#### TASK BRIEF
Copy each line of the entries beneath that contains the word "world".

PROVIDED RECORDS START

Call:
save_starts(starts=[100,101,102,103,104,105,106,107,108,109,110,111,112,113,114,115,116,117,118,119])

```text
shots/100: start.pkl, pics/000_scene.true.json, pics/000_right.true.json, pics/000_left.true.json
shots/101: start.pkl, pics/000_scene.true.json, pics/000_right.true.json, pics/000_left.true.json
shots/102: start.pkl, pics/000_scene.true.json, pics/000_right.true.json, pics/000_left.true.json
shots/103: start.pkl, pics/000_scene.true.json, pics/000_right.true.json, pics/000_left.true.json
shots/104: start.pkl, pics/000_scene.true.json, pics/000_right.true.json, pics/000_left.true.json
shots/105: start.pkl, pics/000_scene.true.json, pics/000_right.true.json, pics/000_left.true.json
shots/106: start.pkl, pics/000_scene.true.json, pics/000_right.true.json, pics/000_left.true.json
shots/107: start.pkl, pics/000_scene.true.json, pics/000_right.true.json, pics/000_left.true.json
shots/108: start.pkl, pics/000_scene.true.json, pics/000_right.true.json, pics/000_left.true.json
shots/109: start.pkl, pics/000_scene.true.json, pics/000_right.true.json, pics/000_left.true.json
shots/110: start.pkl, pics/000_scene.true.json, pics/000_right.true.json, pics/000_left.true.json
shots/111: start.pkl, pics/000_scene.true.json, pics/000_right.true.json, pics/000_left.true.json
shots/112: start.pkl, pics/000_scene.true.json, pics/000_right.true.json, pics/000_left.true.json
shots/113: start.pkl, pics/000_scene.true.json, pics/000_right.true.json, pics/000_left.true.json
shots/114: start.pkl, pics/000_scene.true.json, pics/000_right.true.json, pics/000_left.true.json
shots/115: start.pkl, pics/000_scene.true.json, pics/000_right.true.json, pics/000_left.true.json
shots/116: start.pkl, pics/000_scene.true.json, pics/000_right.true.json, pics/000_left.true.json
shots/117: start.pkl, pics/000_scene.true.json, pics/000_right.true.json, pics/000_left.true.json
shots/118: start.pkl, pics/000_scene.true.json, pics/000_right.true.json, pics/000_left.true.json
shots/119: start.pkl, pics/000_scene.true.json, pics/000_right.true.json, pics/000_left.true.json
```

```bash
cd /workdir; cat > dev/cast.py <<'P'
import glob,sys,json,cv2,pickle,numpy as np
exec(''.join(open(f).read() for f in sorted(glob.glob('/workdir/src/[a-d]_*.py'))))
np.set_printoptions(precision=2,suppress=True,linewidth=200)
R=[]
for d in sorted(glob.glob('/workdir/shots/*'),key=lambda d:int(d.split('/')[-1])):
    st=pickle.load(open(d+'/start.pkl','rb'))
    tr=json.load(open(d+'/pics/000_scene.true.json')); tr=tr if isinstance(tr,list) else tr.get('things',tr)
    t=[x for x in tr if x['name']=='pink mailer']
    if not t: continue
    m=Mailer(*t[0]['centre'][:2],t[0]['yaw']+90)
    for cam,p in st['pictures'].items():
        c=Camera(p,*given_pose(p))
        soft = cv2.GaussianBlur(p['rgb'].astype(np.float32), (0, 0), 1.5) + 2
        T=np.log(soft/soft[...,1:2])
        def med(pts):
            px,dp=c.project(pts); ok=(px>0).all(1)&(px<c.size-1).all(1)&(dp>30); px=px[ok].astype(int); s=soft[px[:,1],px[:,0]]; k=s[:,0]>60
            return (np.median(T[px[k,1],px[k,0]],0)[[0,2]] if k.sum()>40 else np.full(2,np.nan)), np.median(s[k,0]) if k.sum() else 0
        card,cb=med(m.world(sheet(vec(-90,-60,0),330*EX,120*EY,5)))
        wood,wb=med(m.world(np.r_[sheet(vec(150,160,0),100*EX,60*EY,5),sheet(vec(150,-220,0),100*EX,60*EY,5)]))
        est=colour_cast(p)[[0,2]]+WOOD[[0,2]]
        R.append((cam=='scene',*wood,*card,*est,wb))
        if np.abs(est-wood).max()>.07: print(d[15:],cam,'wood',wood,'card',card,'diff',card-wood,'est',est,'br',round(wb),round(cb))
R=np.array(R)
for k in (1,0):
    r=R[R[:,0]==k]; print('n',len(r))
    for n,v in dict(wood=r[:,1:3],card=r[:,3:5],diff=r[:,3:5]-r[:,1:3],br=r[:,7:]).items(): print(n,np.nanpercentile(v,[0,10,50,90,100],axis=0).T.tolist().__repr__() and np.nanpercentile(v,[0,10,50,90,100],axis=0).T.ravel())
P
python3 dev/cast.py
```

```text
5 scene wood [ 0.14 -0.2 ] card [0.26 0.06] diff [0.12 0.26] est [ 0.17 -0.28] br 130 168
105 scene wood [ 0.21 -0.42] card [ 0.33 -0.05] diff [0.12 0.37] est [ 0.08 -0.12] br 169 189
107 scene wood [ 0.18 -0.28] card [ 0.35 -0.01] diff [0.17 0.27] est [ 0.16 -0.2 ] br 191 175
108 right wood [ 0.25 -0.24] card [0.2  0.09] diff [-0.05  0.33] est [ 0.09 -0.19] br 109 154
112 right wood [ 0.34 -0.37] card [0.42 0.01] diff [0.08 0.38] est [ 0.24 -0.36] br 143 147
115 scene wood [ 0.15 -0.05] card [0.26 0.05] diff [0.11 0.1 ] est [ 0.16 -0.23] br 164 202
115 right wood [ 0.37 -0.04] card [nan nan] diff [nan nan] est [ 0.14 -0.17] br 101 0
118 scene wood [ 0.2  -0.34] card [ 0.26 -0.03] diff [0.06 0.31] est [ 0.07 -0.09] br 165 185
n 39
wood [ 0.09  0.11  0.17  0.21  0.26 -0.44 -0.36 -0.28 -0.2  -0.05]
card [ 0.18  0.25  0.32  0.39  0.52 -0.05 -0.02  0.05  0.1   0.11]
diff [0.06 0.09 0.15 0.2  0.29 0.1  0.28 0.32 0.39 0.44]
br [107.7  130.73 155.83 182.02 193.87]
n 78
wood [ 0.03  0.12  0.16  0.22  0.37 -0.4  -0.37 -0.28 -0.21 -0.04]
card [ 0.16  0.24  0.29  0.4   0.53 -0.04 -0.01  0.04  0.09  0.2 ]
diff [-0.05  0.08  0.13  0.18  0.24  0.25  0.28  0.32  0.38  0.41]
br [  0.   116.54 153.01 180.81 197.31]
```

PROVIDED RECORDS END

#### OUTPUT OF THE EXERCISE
        card,cb=med(m.world(sheet(vec(-90,-60,0),330*EX,120*EY,5)))
        wood,wb=med(m.world(np.r_[sheet(vec(150,160,0),100*EX,60*EY,5),sheet(vec(150,-220,0),100*EX,60*EY,5)]))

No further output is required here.